Women, Accounting, and Narrative: Keeping Books in Eighteenth-Century England

Women, Accounting, and Narrative: Keeping Books in Eighteenth-Century England

Women, Accounting, and Narrative: Keeping Books in Eighteenth-Century England

Women, Accounting, and Narrative: Keeping Books in Eighteenth-Century England

Synopsis

In the early eighteenth-century the household accountant was traditionally female, they were also associated with literary and narrative accounting, inherent in diaries and letters. This text examines the development of the early novel.

Excerpt

The words that recur in the literature of an age offer clues to contemporary fascinations and anxieties.
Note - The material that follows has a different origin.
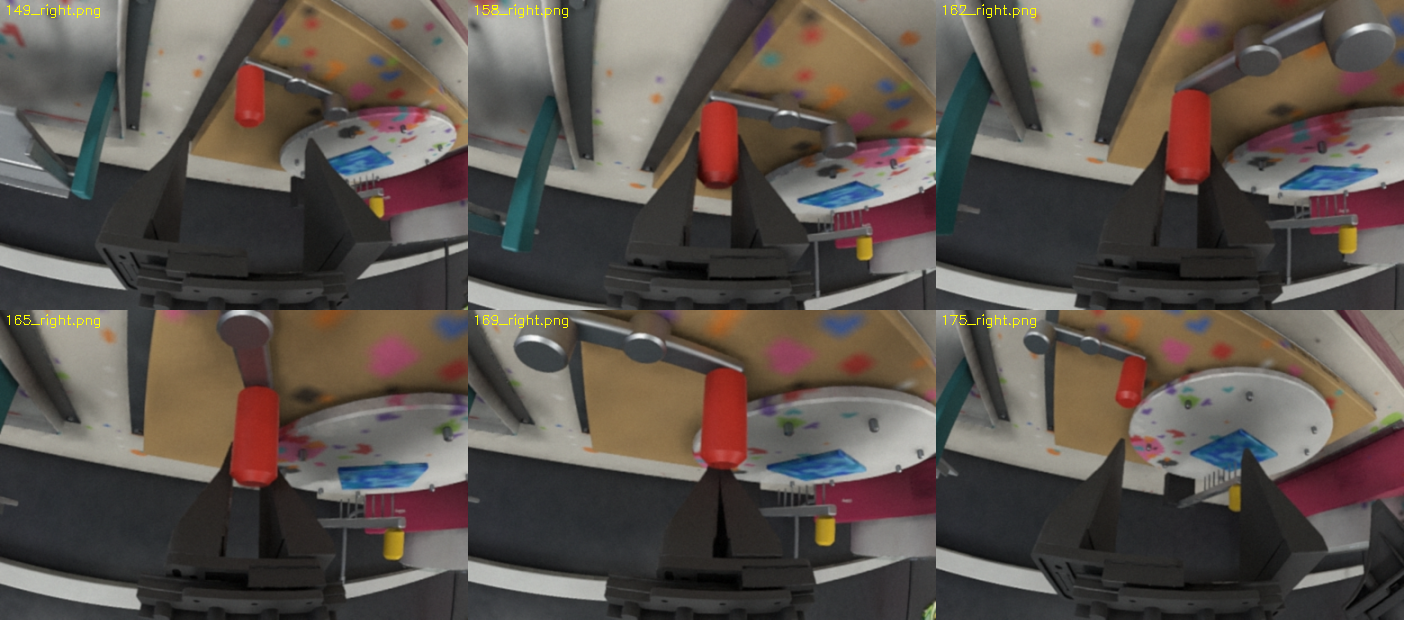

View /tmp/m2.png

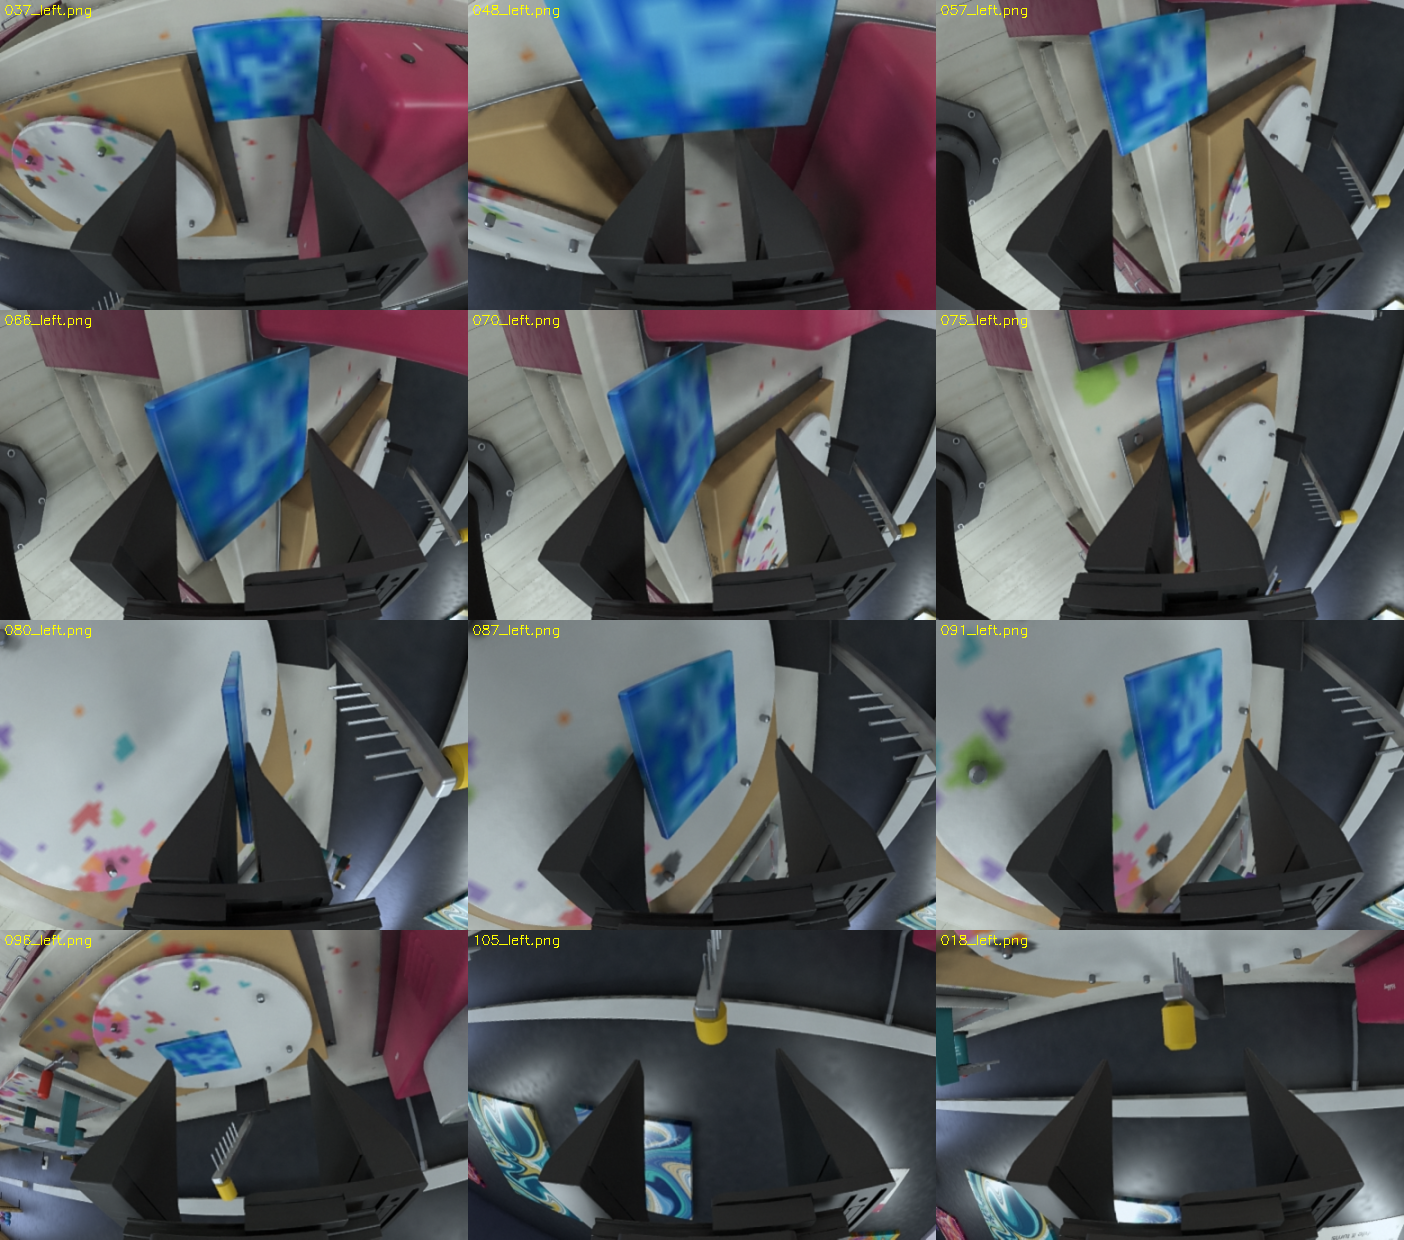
In the eighteenth century, "account" is such a word, taking various forms and conveying multiple meanings. Account, accounting, accountable: the words are found everywhere from tutelary texts to novels, particularly - it turns out - in literature about and directed toward women. In eighteenth-century usage, "account" denoted supposedly true histories as well as fictitious chronicles, encompassed simple financial sums as well as complex double-entry bookkeeping, described Protestant debt-credit relationships to God as well as social ties exacting in their reciprocal economic responsibility. "Account" speaks, too, of memory - what is chosen to be remembered, and how people remember. What then, are the cultural and ideological preoccupations behind these literary references, and why are they so often associated with women?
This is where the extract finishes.